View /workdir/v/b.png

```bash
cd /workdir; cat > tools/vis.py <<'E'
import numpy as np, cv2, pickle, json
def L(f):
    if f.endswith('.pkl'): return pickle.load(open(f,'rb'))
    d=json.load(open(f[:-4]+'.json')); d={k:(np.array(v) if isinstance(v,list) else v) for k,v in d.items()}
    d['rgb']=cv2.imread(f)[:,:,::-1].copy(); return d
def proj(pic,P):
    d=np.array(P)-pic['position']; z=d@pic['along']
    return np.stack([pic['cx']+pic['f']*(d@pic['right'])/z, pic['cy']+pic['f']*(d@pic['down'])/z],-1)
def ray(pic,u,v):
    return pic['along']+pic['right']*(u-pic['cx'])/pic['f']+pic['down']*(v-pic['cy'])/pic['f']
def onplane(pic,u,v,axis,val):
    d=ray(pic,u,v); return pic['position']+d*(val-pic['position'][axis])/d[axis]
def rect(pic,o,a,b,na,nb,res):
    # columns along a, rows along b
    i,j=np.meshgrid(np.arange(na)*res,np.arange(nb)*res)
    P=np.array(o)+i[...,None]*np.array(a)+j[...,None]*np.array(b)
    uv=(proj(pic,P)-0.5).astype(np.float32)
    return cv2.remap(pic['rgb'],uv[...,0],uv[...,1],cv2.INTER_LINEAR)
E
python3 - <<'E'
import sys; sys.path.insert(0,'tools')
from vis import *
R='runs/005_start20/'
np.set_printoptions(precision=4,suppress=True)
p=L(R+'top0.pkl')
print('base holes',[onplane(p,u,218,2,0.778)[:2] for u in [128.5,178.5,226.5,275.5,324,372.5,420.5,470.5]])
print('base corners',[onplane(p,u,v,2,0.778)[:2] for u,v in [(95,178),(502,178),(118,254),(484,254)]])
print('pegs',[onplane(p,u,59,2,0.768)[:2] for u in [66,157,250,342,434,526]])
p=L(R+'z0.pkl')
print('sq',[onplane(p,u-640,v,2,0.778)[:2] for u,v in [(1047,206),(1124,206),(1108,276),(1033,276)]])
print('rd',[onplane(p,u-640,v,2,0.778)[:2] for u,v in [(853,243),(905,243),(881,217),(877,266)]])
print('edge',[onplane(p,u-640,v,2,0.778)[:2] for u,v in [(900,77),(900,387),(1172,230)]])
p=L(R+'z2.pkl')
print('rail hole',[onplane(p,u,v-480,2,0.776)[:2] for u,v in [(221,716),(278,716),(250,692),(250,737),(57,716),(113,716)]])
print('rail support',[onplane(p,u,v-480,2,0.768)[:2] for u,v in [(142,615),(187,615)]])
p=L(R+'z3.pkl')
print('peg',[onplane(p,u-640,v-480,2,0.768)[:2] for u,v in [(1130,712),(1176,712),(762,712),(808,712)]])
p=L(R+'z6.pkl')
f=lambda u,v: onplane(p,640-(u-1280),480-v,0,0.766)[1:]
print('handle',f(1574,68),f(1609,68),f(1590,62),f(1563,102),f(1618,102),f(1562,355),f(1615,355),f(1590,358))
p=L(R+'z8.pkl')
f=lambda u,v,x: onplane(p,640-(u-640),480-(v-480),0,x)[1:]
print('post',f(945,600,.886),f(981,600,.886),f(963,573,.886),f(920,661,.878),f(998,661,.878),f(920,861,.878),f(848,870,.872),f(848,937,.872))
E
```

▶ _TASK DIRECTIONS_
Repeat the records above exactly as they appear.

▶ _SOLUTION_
View /workdir/v/b.png

```bash
cd /workdir; cat > tools/vis.py <<'E'
import numpy as np, cv2, pickle, json
def L(f):
    if f.endswith('.pkl'): return pickle.load(open(f,'rb'))
    d=json.load(open(f[:-4]+'.json')); d={k:(np.array(v) if isinstance(v,list) else v) for k,v in d.items()}
    d['rgb']=cv2.imread(f)[:,:,::-1].copy(); return d
def proj(pic,P):
    d=np.array(P)-pic['position']; z=d@pic['along']
    return np.stack([pic['cx']+pic['f']*(d@pic['right'])/z, pic['cy']+pic['f']*(d@pic['down'])/z],-1)
def ray(pic,u,v):
    return pic['along']+pic['right']*(u-pic['cx'])/pic['f']+pic['down']*(v-pic['cy'])/pic['f']
def onplane(pic,u,v,axis,val):
    d=ray(pic,u,v); return pic['position']+d*(val-pic['position'][axis])/d[axis]
def rect(pic,o,a,b,na,nb,res):
    # columns along a, rows along b
    i,j=np.meshgrid(np.arange(na)*res,np.arange(nb)*res)
    P=np.array(o)+i[...,None]*np.array(a)+j[...,None]*np.array(b)
    uv=(proj(pic,P)-0.5).astype(np.float32)
    return cv2.remap(pic['rgb'],uv[...,0],uv[...,1],cv2.INTER_LINEAR)
E
python3 - <<'E'
import sys; sys.path.insert(0,'tools')
from vis import *
R='runs/005_start20/'
np.set_printoptions(precision=4,suppress=True)
p=L(R+'top0.pkl')
print('base holes',[onplane(p,u,218,2,0.778)[:2] for u in [128.5,178.5,226.5,275.5,324,372.5,420.5,470.5]])
print('base corners',[onplane(p,u,v,2,0.778)[:2] for u,v in [(95,178),(502,178),(118,254),(484,254)]])
print('pegs',[onplane(p,u,59,2,0.768)[:2] for u in [66,157,250,342,434,526]])
p=L(R+'z0.pkl')
print('sq',[onplane(p,u-640,v,2,0.778)[:2] for u,v in [(1047,206),(1124,206),(1108,276),(1033,276)]])
print('rd',[onplane(p,u-640,v,2,0.778)[:2] for u,v in [(853,243),(905,243),(881,217),(877,266)]])
print('edge',[onplane(p,u-640,v,2,0.778)[:2] for u,v in [(900,77),(900,387),(1172,230)]])
p=L(R+'z2.pkl')
print('rail hole',[onplane(p,u,v-480,2,0.776)[:2] for u,v in [(221,716),(278,716),(250,692),(250,737),(57,716),(113,716)]])
print('rail support',[onplane(p,u,v-480,2,0.768)[:2] for u,v in [(142,615),(187,615)]])
p=L(R+'z3.pkl')
print('peg',[onplane(p,u-640,v-480,2,0.768)[:2] for u,v in [(1130,712),(1176,712),(762,712),(808,712)]])
p=L(R+'z6.pkl')
f=lambda u,v: onplane(p,640-(u-1280),480-v,0,0.766)[1:]
print('handle',f(1574,68),f(1609,68),f(1590,62),f(1563,102),f(1618,102),f(1562,355),f(1615,355),f(1590,358))
p=L(R+'z8.pkl')
f=lambda u,v,x: onplane(p,640-(u-640),480-(v-480),0,x)[1:]
print('post',f(945,600,.886),f(981,600,.886),f(963,573,.886),f(920,661,.878),f(998,661,.878),f(920,861,.878),f(848,870,.872),f(848,937,.872))
E
```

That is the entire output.